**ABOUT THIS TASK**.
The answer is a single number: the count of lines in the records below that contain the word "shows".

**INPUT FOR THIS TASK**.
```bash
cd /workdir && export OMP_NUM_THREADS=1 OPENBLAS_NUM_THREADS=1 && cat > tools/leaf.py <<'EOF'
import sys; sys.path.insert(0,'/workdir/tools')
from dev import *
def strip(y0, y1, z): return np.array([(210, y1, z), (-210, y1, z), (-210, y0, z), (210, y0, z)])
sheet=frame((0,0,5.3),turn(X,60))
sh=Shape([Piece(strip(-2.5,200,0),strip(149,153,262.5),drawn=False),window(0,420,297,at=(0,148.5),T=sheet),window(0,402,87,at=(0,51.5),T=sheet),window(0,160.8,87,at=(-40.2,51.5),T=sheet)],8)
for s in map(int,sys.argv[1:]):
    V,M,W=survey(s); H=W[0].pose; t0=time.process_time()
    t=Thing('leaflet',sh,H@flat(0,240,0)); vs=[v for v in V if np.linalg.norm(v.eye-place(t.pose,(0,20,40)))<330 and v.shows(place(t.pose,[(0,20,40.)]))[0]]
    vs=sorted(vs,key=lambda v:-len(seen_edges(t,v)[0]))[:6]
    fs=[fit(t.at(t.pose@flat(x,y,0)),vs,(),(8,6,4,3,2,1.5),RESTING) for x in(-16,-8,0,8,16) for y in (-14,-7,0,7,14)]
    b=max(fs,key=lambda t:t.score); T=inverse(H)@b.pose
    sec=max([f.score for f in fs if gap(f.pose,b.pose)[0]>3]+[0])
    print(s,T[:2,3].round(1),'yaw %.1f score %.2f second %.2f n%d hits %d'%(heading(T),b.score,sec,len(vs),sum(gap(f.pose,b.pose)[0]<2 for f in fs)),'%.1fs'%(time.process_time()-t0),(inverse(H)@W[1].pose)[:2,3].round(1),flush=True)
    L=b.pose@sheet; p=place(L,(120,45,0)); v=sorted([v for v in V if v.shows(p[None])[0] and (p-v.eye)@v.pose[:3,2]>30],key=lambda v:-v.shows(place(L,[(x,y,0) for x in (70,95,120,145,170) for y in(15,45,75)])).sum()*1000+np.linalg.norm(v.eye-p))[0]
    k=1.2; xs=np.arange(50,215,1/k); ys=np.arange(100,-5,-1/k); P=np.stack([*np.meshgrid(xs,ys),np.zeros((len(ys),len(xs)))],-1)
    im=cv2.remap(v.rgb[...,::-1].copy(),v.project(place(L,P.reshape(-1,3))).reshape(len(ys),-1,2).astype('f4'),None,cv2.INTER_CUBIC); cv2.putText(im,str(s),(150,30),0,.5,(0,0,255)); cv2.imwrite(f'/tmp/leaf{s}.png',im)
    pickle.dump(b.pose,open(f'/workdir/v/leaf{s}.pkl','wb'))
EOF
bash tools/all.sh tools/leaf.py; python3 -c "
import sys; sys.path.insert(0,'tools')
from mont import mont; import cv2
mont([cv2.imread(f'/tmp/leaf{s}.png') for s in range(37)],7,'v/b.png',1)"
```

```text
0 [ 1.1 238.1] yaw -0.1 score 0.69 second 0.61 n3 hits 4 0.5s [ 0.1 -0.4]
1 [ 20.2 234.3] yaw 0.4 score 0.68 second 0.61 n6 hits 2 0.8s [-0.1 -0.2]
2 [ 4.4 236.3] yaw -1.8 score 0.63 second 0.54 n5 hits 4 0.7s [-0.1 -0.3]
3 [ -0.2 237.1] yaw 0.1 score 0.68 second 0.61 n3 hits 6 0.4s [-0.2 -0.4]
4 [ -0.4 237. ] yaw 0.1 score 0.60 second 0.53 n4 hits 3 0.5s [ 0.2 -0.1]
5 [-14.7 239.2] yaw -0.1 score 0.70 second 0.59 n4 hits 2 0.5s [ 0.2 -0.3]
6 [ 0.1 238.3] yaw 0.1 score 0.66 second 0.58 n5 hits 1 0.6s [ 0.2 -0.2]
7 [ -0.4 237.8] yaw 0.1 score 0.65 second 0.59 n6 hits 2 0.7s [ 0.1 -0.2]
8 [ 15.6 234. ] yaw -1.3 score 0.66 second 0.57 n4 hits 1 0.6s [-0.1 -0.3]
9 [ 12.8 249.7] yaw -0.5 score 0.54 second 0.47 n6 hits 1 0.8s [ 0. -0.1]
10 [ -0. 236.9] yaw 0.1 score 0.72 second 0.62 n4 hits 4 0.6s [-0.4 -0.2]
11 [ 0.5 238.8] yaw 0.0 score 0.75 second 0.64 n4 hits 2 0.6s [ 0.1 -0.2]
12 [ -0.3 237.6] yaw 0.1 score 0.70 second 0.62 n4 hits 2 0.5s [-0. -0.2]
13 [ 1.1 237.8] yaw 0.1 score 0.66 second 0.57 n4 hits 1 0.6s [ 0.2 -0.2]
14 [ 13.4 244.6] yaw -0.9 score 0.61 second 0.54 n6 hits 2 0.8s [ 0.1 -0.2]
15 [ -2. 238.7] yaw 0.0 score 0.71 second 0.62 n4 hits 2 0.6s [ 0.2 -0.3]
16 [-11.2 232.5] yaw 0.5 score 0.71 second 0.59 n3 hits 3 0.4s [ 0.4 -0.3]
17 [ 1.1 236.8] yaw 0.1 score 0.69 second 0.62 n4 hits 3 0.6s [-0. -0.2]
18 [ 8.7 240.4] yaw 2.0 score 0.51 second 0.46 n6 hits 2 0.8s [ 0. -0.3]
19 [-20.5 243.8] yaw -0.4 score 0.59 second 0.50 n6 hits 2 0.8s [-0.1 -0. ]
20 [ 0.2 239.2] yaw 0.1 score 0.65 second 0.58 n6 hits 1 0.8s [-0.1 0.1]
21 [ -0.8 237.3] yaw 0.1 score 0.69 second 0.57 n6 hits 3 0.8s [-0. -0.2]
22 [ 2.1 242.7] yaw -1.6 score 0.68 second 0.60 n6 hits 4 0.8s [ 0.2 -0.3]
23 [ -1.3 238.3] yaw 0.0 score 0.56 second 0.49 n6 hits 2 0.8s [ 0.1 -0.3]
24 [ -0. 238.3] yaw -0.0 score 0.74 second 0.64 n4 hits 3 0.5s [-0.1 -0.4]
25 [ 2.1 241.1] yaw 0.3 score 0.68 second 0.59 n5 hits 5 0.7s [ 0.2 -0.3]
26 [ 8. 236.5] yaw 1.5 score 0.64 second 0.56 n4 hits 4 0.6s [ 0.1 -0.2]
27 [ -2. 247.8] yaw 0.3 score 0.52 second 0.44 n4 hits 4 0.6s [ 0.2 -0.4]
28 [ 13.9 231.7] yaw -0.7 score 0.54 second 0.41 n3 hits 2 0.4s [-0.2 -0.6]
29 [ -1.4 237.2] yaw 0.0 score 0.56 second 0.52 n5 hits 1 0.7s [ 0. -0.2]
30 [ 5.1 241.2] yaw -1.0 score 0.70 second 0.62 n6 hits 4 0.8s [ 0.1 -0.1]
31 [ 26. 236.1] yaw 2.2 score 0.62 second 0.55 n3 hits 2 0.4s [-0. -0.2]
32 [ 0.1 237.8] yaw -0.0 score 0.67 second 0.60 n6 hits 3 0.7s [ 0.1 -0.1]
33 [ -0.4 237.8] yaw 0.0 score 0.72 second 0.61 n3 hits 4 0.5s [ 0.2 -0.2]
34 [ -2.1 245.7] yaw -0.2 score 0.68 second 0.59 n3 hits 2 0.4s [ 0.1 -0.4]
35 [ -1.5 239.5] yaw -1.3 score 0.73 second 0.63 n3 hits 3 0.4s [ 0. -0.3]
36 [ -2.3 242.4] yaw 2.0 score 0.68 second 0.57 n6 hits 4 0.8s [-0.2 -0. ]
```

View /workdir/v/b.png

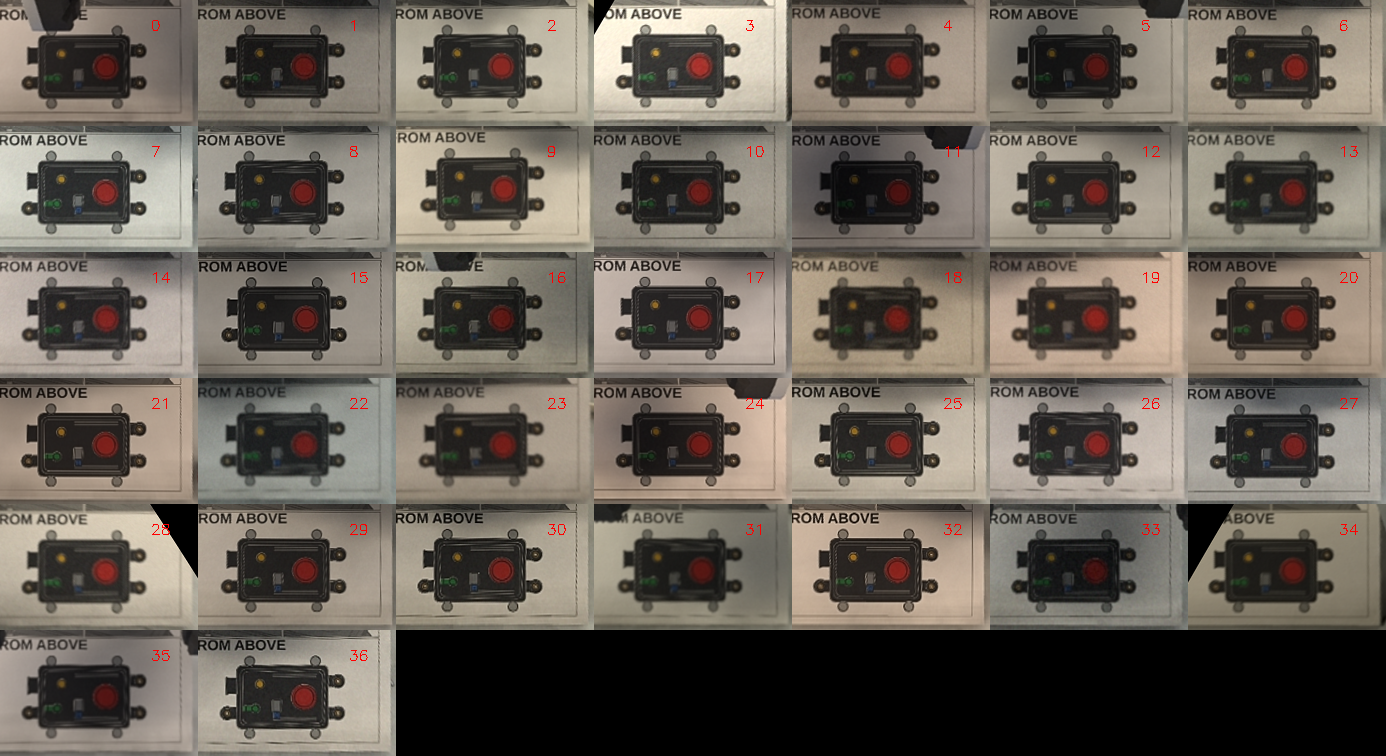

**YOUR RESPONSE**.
2